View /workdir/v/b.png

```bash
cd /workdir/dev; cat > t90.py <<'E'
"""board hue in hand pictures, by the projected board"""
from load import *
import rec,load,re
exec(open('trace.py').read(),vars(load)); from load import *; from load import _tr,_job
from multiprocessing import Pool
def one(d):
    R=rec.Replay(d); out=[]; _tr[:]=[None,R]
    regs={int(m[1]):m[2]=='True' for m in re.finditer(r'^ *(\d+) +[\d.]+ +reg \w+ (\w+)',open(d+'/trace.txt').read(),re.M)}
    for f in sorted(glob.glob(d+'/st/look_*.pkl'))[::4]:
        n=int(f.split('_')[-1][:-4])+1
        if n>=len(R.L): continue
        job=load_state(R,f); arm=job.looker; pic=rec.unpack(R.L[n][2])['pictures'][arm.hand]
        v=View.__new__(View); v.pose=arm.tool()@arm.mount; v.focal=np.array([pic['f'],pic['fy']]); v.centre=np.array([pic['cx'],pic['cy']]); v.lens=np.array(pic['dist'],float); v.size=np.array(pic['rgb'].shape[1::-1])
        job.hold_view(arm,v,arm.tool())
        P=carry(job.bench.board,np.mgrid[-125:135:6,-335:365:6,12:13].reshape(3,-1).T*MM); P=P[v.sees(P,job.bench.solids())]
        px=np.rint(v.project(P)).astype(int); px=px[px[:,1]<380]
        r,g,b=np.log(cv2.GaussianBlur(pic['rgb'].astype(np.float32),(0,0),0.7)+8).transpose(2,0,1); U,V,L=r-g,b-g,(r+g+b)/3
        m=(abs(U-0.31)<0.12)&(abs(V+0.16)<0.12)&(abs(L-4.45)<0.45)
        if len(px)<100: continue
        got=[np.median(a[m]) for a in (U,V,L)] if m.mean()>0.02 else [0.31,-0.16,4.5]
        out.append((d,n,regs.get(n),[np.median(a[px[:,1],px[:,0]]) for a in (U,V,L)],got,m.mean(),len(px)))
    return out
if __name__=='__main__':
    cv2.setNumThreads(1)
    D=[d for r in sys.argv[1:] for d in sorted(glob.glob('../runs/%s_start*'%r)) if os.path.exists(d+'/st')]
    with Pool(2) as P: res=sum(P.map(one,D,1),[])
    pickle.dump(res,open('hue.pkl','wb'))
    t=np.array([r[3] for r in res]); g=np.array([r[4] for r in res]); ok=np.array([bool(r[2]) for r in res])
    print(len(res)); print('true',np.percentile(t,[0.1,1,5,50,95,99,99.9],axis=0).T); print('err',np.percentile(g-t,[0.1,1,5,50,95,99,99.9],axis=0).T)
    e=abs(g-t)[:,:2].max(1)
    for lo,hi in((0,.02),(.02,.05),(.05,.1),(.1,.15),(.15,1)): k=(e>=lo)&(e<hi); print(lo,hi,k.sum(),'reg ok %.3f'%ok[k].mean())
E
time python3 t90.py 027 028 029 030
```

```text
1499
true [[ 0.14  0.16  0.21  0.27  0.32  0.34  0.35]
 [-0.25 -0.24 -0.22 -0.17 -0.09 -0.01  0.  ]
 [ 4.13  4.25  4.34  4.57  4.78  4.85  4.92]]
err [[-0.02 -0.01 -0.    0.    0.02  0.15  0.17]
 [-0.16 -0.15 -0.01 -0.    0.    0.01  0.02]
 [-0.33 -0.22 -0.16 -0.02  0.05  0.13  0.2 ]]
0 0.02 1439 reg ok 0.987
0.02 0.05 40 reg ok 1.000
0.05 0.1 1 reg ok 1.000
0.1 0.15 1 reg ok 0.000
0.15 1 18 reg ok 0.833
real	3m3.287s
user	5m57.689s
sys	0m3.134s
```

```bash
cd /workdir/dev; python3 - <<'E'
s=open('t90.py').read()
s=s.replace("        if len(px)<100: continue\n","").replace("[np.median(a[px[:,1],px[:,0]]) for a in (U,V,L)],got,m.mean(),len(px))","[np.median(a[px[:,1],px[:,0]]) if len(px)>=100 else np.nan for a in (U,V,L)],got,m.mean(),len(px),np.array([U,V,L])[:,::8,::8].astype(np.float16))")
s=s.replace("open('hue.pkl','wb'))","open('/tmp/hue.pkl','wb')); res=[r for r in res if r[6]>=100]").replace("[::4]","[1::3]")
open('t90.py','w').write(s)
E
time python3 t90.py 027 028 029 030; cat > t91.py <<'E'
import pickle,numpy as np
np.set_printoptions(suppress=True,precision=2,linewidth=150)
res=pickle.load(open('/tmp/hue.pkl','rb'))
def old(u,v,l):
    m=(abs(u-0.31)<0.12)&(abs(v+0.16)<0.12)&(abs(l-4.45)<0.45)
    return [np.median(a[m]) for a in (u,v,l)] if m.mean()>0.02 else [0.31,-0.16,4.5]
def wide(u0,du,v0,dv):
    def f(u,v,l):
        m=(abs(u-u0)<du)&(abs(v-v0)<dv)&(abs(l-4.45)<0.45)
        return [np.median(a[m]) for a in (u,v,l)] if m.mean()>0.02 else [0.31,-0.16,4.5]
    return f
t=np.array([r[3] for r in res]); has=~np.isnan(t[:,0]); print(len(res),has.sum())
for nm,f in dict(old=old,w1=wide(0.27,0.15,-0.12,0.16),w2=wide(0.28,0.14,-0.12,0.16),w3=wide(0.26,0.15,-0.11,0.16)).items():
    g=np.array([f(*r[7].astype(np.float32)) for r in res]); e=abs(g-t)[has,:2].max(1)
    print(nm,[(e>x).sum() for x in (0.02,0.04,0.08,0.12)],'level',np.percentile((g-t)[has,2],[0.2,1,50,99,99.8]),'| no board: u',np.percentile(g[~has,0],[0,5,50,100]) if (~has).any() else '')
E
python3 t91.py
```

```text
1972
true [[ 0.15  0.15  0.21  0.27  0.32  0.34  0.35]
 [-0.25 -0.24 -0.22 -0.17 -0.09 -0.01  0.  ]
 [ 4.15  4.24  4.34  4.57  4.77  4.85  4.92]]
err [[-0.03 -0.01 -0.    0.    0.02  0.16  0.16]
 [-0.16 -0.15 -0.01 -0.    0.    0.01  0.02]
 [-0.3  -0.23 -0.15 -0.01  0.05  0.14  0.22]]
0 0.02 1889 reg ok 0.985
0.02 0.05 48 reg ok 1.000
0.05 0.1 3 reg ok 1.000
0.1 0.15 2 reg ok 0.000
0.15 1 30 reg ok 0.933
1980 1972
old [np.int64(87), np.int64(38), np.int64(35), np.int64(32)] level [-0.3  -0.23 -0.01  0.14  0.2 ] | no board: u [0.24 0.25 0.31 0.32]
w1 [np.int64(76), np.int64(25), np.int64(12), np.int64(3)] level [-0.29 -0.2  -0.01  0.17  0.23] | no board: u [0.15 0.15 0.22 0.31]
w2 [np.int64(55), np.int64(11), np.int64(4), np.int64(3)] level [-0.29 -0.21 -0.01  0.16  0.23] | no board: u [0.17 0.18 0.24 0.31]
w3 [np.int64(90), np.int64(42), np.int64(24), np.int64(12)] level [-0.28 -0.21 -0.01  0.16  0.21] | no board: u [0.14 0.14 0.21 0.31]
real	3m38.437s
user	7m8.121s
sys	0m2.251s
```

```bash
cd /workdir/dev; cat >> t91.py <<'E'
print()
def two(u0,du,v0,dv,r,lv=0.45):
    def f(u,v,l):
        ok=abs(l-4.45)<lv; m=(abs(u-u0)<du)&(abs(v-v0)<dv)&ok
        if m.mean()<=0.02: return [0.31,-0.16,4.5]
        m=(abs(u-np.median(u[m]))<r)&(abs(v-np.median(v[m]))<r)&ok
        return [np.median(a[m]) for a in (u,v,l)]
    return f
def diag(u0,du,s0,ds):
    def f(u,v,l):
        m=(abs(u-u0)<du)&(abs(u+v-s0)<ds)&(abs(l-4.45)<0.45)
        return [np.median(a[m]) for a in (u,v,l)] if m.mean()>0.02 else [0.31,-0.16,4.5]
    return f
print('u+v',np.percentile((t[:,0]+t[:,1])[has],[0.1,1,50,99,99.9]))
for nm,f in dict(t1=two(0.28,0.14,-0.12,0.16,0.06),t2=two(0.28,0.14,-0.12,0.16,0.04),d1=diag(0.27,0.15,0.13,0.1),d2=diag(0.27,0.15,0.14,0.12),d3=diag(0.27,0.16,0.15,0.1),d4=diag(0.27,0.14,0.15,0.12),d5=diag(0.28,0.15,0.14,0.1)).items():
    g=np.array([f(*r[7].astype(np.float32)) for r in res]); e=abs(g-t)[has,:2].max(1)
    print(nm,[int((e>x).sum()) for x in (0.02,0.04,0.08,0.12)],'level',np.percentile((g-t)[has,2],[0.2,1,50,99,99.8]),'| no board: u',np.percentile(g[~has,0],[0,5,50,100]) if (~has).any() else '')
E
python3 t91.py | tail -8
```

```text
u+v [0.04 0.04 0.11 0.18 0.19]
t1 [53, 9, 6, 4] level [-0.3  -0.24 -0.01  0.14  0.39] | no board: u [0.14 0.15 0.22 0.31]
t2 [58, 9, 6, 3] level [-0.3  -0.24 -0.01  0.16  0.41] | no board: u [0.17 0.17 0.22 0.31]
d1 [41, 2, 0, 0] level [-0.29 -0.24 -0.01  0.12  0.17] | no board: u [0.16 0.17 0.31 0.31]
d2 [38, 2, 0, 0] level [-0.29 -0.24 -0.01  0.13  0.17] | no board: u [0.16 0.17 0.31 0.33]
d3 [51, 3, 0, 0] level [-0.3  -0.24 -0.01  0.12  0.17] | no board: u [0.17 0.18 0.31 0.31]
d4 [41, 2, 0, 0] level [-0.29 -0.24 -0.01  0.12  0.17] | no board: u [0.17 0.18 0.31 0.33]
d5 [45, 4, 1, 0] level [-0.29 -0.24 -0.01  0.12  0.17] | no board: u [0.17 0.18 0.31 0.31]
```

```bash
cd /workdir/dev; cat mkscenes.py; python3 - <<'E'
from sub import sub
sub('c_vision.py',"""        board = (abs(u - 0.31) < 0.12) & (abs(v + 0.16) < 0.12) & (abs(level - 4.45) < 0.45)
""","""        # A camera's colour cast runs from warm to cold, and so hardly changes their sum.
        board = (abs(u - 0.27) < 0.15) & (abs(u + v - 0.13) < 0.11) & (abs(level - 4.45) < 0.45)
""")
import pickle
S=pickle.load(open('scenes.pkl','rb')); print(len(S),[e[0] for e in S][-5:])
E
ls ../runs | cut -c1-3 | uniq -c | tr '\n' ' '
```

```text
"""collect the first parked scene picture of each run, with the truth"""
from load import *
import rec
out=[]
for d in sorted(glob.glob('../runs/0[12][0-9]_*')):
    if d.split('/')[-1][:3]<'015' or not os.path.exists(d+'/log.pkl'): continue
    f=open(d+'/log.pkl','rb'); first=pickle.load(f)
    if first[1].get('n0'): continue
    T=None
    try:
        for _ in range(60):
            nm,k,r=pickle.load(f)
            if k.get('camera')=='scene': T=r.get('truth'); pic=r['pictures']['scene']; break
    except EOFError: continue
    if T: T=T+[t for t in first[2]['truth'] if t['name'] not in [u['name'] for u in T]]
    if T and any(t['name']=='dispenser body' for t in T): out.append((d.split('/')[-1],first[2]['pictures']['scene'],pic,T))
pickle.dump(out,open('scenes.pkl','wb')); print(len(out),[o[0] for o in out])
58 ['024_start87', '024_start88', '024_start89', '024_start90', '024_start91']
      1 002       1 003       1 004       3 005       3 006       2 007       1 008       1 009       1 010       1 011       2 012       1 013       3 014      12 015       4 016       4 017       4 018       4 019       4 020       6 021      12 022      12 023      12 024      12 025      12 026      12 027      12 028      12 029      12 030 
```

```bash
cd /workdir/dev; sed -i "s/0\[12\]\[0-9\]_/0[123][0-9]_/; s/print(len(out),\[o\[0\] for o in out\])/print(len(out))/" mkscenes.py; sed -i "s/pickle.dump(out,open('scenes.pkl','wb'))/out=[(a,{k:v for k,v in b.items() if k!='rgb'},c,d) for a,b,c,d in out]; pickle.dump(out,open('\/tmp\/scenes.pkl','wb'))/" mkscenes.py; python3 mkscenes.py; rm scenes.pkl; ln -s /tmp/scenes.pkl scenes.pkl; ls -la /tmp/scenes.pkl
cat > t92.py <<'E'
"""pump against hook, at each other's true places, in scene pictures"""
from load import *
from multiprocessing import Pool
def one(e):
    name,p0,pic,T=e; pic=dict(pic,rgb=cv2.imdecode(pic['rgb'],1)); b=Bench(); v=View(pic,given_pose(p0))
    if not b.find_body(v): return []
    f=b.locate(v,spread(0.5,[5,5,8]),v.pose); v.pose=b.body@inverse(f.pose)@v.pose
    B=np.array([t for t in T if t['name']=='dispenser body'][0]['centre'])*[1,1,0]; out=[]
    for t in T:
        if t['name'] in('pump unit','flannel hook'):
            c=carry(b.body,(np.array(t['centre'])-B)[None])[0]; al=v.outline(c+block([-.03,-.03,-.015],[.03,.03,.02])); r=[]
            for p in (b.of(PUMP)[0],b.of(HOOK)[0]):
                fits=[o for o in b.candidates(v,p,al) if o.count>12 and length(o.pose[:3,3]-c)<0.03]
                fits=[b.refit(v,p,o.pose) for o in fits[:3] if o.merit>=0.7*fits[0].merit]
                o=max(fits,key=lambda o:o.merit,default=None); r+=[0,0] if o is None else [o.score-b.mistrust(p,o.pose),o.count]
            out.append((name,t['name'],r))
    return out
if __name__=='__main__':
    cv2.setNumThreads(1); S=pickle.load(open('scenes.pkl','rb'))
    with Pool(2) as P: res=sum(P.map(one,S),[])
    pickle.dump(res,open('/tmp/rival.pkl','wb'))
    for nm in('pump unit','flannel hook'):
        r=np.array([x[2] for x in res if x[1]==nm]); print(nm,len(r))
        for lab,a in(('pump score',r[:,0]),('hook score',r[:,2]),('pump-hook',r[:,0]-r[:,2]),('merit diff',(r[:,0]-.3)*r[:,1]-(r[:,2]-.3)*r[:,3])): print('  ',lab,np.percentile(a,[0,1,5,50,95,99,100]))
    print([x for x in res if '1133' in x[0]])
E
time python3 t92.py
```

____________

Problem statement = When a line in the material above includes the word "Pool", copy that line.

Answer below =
from multiprocessing import Pool
    with Pool(2) as P: res=sum(P.map(one,D,1),[])
from multiprocessing import Pool
    with Pool(2) as P: res=sum(P.map(one,S),[])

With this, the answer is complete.